Outra reportagem interessante foi feita durante uma transferência de presos perigosos para uma penitenciária de segurança máxima. Durante o trajeto, um motociclista aproximou-se perigosamente do comboio. O policial que estava ao meu lado me deu um revólver 38 e me aconselhou a ficar deitado no chão do veículo. "Se a gente for baleado, você fica deitado e quando alguém colocar a cabeça na janela, você atira", foi o conselho do agente. Felizmente, o motociclista percebeu que estava no lugar errado na hora errada e puxou o carro, quer dizer, a moto.
Com Marinês Campos, fizemos extensas reportagens sobre uma facção criminosa, que o governo estadual dizia não existir. Publicamos o estatuto da facção e até fotos de seus principais líderes. O então governador Geraldo Alckmin desmentia as matérias e dizia que a facção era uma invenção da imprensa. Por essa série de reportagens, o JT foi finalista nacional do Prêmio Esso.

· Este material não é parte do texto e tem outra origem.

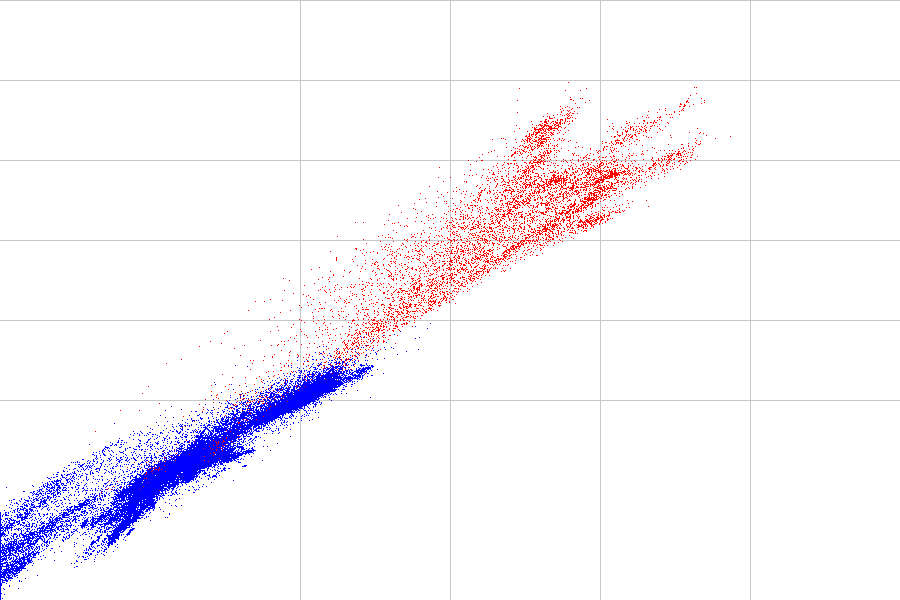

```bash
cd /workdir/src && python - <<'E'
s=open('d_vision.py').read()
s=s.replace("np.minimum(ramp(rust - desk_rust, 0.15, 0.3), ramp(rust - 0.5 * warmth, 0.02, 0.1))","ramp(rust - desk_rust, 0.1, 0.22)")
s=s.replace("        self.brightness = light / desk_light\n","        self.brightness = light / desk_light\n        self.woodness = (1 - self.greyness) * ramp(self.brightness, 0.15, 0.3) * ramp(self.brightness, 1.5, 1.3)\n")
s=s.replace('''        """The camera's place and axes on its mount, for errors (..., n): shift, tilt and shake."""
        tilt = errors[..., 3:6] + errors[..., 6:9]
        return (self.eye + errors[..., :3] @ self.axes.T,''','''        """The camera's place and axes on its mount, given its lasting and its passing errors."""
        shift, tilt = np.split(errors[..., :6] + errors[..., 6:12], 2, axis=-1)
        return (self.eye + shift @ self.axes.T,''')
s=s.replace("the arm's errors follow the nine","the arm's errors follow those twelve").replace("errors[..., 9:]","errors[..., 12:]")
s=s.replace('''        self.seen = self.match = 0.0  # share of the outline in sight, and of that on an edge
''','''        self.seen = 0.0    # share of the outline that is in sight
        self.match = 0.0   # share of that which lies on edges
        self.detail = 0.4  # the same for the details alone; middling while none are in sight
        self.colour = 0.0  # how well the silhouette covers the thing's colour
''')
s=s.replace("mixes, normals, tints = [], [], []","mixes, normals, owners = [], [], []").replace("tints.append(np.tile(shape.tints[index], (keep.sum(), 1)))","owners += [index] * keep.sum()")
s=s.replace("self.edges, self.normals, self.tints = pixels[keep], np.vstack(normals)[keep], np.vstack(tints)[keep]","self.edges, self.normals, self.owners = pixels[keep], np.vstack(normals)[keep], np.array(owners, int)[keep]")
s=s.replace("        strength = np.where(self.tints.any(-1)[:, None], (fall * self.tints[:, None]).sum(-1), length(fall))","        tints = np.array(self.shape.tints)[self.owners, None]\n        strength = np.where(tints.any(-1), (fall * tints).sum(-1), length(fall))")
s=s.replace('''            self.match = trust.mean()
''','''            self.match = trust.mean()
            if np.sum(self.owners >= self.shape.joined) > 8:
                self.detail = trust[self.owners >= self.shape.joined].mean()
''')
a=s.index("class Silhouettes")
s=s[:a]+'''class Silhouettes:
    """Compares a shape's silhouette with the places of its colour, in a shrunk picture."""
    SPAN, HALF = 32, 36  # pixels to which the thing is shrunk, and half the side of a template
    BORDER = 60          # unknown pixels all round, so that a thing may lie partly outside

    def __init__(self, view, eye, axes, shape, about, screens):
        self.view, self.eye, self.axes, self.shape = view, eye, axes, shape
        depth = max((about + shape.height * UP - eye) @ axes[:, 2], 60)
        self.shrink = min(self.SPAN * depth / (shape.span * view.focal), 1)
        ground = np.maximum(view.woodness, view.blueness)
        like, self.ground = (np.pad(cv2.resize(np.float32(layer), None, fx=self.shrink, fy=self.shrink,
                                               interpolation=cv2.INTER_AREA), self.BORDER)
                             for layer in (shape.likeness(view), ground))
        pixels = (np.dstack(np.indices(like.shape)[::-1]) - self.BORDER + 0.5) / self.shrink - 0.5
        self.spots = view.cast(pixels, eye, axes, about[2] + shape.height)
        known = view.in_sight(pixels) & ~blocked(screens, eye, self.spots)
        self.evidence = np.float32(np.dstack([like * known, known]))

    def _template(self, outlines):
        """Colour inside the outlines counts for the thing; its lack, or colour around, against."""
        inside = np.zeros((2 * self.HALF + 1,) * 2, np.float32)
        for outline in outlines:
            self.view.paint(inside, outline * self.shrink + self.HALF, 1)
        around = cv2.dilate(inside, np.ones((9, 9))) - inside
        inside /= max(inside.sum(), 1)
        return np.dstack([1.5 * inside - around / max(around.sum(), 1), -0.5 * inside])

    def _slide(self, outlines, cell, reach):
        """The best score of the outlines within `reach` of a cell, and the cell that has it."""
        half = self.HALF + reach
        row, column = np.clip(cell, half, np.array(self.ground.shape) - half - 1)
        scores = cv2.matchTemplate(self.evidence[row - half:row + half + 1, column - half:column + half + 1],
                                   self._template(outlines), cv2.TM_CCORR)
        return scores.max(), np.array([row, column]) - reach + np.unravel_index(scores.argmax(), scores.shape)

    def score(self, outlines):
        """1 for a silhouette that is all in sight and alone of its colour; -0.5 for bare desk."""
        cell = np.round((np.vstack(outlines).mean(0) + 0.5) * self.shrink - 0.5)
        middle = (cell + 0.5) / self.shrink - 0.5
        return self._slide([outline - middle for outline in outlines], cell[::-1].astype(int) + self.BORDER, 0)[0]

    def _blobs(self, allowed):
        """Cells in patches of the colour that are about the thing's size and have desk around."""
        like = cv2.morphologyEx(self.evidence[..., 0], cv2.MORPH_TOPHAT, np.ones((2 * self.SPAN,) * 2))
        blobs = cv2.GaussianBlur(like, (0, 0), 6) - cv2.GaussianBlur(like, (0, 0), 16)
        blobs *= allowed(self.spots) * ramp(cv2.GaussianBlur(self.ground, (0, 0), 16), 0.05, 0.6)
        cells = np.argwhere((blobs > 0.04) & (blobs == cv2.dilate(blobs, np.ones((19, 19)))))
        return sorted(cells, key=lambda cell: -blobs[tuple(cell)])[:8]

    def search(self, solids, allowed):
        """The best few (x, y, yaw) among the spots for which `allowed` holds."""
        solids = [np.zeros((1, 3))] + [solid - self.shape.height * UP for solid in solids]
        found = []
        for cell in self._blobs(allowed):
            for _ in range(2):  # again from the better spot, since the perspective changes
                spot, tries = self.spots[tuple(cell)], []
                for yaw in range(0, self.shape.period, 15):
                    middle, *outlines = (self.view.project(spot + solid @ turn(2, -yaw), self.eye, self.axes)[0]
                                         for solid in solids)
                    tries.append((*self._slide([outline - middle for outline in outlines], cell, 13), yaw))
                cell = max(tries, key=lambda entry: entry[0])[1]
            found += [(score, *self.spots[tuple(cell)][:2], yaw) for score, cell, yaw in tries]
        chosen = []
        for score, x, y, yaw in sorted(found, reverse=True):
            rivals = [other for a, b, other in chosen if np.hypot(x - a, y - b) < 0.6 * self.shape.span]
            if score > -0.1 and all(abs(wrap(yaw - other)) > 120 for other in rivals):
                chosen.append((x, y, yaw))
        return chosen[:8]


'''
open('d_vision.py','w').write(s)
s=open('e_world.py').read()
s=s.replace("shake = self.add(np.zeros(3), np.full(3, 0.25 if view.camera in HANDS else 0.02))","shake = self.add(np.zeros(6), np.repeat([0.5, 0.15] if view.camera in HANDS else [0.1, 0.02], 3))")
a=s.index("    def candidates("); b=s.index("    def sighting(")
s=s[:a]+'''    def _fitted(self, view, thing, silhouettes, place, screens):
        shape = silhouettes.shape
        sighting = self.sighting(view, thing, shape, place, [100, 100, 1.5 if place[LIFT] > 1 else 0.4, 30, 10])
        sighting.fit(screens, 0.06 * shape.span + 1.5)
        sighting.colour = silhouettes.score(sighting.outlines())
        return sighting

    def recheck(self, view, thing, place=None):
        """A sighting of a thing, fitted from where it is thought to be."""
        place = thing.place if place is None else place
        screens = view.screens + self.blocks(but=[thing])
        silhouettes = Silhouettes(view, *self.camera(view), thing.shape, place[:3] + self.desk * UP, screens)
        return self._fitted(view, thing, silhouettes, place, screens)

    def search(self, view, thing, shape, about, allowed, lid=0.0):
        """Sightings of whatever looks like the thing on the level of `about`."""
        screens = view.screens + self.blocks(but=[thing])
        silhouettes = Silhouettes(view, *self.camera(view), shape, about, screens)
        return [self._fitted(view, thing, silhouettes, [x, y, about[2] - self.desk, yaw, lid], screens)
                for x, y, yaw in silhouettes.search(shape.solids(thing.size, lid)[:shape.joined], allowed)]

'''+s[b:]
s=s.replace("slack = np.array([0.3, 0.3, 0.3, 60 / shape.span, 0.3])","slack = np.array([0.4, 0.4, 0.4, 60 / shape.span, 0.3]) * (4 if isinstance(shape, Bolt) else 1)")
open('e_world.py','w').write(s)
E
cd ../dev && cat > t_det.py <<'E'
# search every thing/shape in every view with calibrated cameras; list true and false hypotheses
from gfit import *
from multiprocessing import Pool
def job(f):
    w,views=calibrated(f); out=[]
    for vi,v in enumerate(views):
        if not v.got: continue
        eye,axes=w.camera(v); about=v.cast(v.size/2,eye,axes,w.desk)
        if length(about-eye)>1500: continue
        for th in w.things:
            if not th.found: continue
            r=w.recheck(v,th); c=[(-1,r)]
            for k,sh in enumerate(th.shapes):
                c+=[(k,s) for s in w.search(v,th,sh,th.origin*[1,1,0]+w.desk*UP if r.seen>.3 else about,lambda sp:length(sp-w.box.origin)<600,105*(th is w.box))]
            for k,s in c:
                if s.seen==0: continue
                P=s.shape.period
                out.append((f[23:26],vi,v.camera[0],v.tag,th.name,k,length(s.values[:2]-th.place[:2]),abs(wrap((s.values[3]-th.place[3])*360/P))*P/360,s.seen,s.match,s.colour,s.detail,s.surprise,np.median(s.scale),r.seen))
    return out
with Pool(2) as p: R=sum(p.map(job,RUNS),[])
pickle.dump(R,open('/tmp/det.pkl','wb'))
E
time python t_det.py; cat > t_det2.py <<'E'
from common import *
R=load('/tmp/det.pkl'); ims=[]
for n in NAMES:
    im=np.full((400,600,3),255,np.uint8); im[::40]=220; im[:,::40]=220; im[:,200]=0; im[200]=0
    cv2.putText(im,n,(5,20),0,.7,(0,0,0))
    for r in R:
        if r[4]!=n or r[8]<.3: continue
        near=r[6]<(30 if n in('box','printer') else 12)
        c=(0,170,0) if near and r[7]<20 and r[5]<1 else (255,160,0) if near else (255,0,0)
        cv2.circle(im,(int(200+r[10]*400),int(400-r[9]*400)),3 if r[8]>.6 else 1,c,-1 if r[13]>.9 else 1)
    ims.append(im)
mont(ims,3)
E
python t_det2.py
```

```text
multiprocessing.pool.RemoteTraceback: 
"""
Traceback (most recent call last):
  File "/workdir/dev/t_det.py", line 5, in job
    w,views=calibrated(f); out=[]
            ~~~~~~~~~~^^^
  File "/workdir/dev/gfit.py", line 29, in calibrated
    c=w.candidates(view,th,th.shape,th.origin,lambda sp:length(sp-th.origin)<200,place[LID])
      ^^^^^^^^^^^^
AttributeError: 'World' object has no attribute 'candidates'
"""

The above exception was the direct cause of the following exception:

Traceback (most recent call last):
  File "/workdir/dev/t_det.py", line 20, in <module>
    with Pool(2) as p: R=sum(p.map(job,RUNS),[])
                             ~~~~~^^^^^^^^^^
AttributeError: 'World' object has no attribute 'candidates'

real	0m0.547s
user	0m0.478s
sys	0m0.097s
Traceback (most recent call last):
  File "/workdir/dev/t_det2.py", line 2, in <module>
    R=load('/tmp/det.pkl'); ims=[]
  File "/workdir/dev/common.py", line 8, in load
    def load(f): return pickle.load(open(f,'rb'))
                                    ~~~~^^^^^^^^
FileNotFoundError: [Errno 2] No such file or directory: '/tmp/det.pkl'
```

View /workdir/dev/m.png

Lembro de ir com Marinês a um almoço com um ex-detento, apelidado de "Tatu". Nosso encontro aconteceu em uma churrascaria na avenida Marquês de São Vicente. "Tatu" era especialista em...
Adivinhe?
Cavar túneis, evidentemente. Ele nos contou histórias inacreditáveis sobre fugas.
Uma de nossas fontes trabalhava em um órgão do governo e detinha conhecimento profundo no "submundo do crime". Lembro de uma reportagem que produzimos, dando conta da fuga de um detento da Casa de Detenção. Informamos que ele fugiria nos próximos dias. Três dias depois, o detento realmente fugiu, escapando por um túnel cavado sob a avenida Cruzeiro do Sul. A manchete foi óbvia: "Fulano fugiu e o JT tinha avisado".
Todos os dias publicávamos histórias tenebrosas que ocorriam na Casa de Detenção. Foram tantas e tantas reportagens, batendo sem parar na Casa de Detenção que, o governador Geraldo Alckmin convocou a imprensa e afirmou que iria demolir o velho presídio, construído em 1920, com repertório de horrores inesgotável, como aquela execução em massa que matou 111 presos, em 1992.
Em março, eu e Marinês Campos disputamos a final nacional do Prêmio Esso, o principal da imprensa. Uma semana depois, no início de abril, fui chamado pelo chefe escamoso para uma reunião. Achei que seria promovido. Teria o salário dobrado. No entanto, terrível constatação: fui demitido.
A espada de Dâmocles fazia suas vítimas na Redação do JT. Os cortes haviam começado. Aos poucos, o integrante da família Mesquita que ficava em um dos aquários do JT também seria retirado, assim como Murilo Felisberto e o chefe escamoso perderiam o emprego. O JT, de tantas glórias, prêmios e reputação, desapareceria para sempre das bancas.
Lembro que cheguei em casa desesperado. Andava de um lado para o outro sem saber o que fazer. Meu filho estava na escola. Tinha inúmeras obrigações financeiras. Aquele meu castelo de sonhos e realizações tinha desabado com estrondo. Minha mulher me encontrou no quarto, viu meu desespero e sugeriu: "Liga para o Irineu". Ela referia-se ao meu amigo e parceiro de longa data Irineu Masiero que, na época, ocupava o cargo de diretor de Redação do DGABC.
Respirei fundo. Peguei o telefone e disquei o número do Diário. A telefonista atendeu. Pedi para falar com ele. Ela passou a ligação. Tocou uma musiquinha e a voz do Irineu ocupou a linha. Expliquei o que tinha acontecido e a resposta dele foi uma sinfonia de Bach para os meus ouvidos desesperados: "Seja bem-vindo", ele disse.
No dia seguinte mesmo, eu reiniciava minha carreira de repórter especial no DGABC. E nunca mais voltaria a pisar no império de gelo.